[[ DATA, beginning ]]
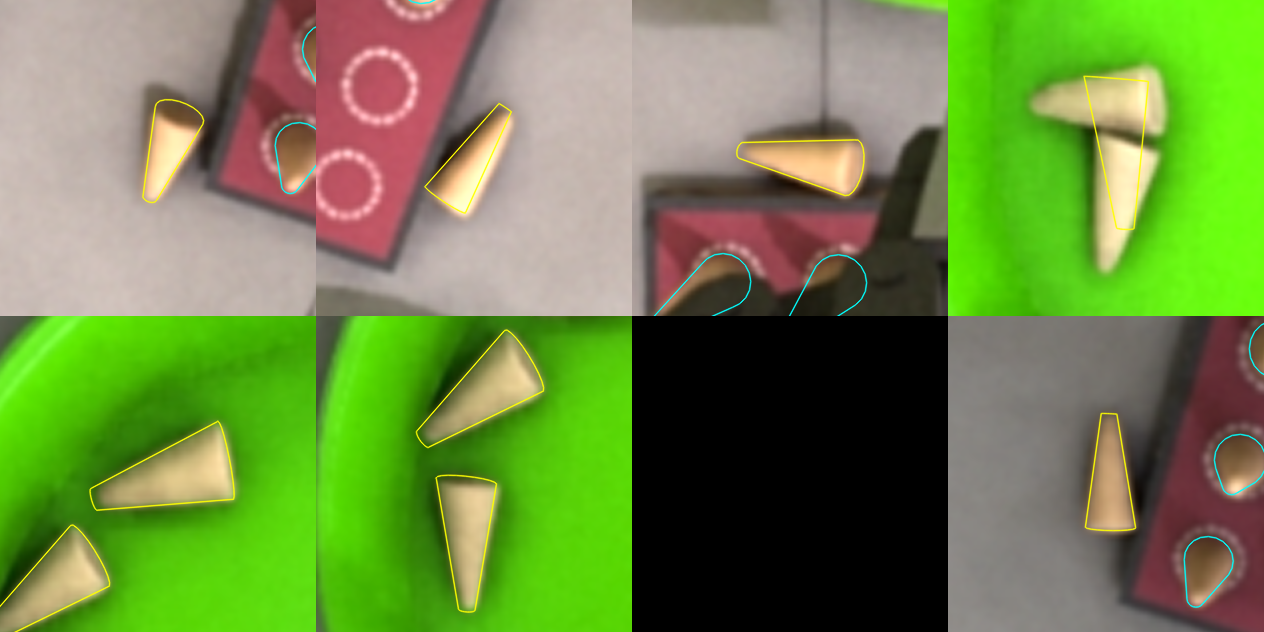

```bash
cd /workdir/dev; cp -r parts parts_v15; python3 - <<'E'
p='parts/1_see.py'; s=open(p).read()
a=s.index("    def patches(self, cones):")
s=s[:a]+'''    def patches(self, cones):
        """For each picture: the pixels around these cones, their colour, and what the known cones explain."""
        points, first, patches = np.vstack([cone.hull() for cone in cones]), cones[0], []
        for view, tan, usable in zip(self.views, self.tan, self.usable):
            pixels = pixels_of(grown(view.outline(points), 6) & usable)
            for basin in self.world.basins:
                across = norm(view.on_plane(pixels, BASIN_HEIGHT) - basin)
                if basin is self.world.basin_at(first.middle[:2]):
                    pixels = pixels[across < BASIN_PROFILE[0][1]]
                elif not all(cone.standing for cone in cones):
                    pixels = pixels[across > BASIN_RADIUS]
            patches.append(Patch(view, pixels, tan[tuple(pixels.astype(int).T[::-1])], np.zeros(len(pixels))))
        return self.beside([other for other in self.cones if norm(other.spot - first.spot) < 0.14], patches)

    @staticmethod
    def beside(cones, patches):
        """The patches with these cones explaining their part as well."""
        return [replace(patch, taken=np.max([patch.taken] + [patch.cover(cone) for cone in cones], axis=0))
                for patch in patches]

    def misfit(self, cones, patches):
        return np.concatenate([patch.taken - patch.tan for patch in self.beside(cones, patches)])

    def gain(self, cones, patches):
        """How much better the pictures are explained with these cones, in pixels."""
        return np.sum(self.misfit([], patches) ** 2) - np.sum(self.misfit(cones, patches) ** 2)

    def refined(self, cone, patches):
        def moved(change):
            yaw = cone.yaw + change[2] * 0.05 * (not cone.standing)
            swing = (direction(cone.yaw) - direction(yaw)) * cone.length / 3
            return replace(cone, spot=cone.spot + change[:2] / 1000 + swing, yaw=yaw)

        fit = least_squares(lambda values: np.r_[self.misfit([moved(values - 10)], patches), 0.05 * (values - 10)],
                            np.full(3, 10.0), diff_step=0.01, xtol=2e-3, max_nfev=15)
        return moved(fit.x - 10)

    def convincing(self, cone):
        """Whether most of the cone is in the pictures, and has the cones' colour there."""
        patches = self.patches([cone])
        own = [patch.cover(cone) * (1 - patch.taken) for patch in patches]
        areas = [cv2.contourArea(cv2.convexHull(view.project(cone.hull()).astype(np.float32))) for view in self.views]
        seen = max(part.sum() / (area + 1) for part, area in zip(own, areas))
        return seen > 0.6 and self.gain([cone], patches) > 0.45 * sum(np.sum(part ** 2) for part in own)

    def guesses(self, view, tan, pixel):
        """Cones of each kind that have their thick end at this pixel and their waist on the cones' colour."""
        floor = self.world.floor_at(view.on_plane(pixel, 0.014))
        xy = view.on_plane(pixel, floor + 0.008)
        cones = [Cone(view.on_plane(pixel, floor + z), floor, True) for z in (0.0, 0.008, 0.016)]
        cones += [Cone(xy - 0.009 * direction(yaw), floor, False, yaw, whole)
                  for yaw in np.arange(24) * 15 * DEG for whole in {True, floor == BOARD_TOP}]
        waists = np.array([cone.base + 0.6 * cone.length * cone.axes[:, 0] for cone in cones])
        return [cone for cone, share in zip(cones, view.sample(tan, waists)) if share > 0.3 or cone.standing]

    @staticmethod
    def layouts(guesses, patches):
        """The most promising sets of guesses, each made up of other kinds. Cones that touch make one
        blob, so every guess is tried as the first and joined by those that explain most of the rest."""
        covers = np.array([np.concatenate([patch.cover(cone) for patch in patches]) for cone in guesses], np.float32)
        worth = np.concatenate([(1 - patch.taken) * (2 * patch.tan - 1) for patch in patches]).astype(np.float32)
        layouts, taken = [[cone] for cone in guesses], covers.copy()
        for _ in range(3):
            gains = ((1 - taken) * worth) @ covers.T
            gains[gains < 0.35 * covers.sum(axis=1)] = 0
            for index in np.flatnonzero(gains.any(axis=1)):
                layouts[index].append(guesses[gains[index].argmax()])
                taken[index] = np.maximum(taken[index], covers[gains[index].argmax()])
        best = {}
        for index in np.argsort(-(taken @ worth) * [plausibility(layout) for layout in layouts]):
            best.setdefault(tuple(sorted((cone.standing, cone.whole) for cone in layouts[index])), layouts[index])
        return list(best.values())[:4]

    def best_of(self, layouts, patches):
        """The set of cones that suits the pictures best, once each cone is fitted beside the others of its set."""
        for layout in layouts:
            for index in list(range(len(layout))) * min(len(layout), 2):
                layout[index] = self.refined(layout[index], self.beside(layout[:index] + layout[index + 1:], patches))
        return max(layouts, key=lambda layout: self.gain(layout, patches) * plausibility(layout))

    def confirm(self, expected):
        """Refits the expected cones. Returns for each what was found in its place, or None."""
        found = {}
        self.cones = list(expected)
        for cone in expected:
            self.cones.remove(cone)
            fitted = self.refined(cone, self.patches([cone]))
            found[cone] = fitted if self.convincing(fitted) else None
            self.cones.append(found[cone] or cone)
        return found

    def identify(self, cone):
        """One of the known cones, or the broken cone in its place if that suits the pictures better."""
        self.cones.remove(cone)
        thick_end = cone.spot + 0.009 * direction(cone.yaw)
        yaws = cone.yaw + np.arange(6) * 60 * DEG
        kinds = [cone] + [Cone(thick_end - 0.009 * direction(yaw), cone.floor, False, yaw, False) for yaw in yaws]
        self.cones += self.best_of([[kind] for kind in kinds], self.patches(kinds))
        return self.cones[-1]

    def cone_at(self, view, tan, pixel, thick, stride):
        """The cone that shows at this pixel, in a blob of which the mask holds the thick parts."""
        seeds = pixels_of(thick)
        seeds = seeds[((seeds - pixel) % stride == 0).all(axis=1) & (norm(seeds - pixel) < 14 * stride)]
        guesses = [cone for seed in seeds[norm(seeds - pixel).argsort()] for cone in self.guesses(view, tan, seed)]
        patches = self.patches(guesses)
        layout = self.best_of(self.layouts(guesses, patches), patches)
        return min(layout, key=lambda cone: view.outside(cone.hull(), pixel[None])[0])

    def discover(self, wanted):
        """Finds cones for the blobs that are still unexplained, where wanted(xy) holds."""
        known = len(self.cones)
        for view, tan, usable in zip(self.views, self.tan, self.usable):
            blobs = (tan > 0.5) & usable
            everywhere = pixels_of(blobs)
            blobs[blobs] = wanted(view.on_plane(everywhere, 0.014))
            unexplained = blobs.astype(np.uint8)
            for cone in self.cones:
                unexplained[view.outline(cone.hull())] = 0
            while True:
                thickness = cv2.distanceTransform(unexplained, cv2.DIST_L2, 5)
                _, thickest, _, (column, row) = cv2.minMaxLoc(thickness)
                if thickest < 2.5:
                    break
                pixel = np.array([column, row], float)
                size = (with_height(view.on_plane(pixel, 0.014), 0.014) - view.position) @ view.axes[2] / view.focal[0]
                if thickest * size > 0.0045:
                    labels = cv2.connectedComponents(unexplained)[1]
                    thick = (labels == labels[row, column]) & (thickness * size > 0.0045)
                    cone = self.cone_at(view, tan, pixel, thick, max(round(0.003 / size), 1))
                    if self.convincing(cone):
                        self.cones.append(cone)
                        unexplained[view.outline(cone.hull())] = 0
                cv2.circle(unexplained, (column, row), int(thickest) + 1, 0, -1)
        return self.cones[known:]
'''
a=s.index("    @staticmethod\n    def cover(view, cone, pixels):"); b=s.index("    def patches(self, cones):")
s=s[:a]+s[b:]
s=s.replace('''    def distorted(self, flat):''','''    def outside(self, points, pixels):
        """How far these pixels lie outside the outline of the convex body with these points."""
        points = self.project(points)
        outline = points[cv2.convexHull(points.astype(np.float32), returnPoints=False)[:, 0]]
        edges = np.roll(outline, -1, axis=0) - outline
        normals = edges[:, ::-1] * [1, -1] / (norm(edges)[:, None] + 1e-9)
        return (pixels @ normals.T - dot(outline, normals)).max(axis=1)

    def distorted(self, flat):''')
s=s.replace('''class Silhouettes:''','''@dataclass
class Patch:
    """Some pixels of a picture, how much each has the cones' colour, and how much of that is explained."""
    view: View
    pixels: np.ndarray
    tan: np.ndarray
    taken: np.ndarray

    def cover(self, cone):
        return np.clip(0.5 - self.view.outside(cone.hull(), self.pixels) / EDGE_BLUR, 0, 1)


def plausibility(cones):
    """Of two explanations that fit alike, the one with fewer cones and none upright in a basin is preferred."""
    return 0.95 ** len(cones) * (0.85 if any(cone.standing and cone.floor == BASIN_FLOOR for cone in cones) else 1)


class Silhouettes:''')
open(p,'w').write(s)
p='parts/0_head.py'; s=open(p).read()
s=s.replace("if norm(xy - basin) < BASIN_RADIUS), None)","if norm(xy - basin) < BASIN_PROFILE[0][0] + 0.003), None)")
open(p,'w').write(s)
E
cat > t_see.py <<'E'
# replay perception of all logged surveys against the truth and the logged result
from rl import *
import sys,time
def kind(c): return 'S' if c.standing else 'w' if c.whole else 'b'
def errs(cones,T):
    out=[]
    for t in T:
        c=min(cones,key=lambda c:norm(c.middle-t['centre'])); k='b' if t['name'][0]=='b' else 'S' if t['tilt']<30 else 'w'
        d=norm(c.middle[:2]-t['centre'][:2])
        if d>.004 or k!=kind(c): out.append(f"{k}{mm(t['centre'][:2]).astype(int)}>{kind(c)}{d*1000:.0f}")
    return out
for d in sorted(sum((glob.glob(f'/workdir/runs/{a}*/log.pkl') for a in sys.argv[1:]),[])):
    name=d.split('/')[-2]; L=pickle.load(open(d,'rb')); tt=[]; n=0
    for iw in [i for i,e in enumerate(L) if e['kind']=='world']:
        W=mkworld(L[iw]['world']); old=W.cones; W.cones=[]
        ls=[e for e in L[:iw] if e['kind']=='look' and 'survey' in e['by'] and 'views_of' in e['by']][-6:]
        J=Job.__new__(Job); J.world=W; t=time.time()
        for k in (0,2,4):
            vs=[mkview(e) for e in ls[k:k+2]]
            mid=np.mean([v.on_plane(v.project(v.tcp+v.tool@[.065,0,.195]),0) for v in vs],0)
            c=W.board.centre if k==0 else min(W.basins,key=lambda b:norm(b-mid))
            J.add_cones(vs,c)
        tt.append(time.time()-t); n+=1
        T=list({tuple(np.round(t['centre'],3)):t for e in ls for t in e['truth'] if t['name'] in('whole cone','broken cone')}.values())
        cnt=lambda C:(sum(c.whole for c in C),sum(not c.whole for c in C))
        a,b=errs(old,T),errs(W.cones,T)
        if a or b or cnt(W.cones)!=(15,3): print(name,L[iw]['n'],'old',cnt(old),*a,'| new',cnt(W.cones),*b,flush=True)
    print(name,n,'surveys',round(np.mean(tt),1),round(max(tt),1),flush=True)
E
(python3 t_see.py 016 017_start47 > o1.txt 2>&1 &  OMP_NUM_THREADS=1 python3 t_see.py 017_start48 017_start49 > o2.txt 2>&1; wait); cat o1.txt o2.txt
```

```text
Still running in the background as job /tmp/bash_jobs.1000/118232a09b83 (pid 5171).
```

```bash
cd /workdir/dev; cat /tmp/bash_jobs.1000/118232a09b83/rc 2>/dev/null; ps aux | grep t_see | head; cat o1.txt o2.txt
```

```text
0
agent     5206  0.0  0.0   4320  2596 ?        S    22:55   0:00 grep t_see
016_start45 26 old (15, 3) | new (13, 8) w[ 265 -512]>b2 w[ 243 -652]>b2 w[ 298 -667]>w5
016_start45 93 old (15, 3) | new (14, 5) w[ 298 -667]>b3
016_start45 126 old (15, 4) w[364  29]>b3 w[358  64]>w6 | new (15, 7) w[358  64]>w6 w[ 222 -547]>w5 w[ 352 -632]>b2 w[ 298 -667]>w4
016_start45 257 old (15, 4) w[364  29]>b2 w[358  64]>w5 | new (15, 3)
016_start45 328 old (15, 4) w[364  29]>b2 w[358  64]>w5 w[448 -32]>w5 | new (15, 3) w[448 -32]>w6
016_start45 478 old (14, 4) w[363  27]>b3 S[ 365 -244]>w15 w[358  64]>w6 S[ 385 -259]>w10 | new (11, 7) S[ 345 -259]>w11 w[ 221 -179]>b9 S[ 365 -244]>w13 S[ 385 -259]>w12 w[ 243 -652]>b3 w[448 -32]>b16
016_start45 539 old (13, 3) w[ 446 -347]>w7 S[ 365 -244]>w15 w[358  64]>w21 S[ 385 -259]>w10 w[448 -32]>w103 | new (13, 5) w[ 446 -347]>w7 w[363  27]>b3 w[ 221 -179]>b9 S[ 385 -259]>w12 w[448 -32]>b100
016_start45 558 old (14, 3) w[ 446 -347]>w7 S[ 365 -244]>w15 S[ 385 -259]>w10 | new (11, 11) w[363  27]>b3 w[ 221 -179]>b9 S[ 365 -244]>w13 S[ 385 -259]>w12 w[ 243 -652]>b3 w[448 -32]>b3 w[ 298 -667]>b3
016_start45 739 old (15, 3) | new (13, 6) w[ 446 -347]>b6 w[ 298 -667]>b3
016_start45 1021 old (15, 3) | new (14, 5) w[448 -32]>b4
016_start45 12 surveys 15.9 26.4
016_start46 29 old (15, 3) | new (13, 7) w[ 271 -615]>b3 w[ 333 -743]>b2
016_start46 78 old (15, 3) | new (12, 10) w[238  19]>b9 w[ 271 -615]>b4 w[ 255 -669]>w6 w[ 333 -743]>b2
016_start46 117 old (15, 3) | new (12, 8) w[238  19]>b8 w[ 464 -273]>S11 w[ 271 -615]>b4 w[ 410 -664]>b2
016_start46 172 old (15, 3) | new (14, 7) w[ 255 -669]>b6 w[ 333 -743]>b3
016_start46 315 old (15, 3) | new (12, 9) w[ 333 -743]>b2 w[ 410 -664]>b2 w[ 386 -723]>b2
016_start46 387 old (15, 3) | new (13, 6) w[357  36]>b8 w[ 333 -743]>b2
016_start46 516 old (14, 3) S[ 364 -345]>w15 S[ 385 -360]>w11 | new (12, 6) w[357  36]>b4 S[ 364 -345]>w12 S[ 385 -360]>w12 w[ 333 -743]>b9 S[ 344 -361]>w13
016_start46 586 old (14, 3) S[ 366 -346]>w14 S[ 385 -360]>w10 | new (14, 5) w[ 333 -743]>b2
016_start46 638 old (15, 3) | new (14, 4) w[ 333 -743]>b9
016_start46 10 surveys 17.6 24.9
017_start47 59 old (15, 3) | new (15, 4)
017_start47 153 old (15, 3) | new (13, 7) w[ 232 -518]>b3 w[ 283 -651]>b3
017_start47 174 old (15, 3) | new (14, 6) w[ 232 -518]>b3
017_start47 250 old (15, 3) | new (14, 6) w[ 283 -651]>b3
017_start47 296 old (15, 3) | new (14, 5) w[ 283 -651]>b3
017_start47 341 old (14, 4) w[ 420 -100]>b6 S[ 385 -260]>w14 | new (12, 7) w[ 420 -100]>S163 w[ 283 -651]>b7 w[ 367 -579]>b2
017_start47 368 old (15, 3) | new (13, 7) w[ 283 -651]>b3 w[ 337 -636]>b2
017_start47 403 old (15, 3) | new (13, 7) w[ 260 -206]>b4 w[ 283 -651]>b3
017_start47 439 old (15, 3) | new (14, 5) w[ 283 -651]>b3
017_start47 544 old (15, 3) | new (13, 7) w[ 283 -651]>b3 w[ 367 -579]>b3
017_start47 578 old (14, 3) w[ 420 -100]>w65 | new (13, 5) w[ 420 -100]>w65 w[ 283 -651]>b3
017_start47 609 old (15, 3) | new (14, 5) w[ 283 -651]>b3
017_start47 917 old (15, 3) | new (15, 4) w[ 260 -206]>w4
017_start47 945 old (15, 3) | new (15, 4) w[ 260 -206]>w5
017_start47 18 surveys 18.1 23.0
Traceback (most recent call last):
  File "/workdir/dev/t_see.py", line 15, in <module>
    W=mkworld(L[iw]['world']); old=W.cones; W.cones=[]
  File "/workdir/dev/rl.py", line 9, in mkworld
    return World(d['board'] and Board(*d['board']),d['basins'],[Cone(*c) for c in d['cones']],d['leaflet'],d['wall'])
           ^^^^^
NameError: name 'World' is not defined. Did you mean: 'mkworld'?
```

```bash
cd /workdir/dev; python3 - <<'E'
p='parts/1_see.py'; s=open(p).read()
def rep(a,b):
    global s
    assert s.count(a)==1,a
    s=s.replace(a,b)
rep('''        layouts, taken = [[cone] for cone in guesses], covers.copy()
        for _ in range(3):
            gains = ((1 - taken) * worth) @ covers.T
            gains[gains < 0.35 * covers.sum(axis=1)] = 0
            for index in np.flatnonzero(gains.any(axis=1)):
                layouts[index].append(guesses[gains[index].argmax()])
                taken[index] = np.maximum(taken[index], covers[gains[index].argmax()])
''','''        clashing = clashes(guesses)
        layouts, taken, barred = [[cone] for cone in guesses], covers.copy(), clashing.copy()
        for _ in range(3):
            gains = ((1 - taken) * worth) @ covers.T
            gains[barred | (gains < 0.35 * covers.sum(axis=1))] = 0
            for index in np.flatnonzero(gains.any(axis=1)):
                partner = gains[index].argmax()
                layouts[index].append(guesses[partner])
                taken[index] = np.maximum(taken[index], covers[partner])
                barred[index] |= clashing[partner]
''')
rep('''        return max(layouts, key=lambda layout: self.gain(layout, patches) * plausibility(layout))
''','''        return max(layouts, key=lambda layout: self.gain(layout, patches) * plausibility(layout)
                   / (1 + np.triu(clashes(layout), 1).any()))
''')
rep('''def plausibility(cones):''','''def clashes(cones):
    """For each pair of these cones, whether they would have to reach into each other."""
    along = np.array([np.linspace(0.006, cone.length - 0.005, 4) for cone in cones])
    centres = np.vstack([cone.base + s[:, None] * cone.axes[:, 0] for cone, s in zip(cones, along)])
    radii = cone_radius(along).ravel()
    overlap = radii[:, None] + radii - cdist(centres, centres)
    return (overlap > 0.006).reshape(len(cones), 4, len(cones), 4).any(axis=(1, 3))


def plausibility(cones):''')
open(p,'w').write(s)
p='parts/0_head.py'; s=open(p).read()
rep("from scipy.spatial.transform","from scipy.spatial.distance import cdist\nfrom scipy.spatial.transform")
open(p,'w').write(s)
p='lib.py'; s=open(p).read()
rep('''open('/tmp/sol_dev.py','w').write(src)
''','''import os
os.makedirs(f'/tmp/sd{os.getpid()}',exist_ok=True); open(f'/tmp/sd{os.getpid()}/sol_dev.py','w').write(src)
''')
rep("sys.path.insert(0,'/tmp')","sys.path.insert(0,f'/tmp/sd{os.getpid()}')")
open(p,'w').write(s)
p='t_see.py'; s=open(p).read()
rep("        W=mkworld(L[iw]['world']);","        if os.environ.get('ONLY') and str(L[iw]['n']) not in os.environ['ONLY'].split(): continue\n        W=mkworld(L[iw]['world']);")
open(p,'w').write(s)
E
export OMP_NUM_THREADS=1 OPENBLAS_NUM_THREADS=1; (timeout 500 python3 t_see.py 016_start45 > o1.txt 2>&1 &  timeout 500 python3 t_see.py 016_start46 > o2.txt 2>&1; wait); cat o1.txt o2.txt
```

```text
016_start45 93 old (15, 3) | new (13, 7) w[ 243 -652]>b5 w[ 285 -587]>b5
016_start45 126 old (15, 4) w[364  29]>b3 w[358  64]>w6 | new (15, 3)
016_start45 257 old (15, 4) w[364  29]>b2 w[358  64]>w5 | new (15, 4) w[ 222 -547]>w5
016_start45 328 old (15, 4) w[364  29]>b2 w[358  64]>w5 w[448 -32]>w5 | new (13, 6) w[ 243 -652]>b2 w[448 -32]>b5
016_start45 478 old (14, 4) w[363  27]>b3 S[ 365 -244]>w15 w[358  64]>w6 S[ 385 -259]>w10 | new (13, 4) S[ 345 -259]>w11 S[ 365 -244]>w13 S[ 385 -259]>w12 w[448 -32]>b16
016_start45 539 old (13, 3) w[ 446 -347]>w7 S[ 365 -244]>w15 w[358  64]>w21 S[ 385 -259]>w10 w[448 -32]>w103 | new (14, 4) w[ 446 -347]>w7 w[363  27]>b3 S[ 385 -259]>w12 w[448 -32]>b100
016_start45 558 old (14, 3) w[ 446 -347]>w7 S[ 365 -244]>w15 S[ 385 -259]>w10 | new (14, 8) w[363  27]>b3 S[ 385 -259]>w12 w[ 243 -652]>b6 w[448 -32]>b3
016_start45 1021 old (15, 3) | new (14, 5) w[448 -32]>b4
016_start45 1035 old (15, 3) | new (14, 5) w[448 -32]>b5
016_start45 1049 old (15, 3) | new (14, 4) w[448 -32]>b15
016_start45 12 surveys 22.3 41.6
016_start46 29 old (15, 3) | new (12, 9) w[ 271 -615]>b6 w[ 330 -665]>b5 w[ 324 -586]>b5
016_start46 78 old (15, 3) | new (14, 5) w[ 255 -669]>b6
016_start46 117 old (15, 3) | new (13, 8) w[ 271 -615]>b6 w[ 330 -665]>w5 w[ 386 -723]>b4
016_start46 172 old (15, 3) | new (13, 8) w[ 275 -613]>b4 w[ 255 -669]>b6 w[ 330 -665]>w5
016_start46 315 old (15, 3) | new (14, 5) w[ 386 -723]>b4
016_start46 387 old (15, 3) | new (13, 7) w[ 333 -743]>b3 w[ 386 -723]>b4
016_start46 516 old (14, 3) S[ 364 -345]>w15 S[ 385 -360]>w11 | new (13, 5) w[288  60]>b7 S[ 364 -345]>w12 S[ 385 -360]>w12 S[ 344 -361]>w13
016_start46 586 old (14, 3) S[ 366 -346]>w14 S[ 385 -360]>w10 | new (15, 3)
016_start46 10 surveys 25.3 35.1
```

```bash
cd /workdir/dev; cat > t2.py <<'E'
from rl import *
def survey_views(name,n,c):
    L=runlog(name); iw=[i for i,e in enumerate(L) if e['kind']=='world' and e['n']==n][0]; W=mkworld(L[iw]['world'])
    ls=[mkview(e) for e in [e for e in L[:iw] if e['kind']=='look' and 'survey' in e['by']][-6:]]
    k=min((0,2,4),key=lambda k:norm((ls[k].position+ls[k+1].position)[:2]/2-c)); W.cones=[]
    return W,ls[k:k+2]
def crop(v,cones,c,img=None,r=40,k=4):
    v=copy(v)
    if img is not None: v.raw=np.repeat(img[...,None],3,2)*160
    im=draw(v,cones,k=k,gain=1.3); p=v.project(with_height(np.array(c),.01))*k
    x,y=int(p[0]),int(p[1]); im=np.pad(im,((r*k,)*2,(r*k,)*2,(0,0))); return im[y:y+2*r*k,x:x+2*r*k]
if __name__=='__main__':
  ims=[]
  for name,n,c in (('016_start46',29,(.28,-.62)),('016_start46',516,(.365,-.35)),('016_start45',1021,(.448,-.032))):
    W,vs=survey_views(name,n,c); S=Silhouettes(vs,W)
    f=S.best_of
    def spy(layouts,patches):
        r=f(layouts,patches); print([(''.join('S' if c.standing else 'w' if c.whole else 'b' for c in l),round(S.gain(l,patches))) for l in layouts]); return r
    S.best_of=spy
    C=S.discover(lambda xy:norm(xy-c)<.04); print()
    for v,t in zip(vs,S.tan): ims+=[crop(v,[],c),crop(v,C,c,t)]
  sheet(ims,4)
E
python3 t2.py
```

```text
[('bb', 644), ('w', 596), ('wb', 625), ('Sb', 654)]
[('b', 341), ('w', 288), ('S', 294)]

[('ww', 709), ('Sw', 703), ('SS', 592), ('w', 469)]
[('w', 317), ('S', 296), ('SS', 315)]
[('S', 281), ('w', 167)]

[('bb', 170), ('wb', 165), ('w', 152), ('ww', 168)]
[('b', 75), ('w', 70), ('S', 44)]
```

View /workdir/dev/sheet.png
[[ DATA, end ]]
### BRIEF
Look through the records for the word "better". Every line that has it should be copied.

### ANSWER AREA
        """How much better the pictures are explained with these cones, in pixels."""
        """One of the known cones, or the broken cone in its place if that suits the pictures better."""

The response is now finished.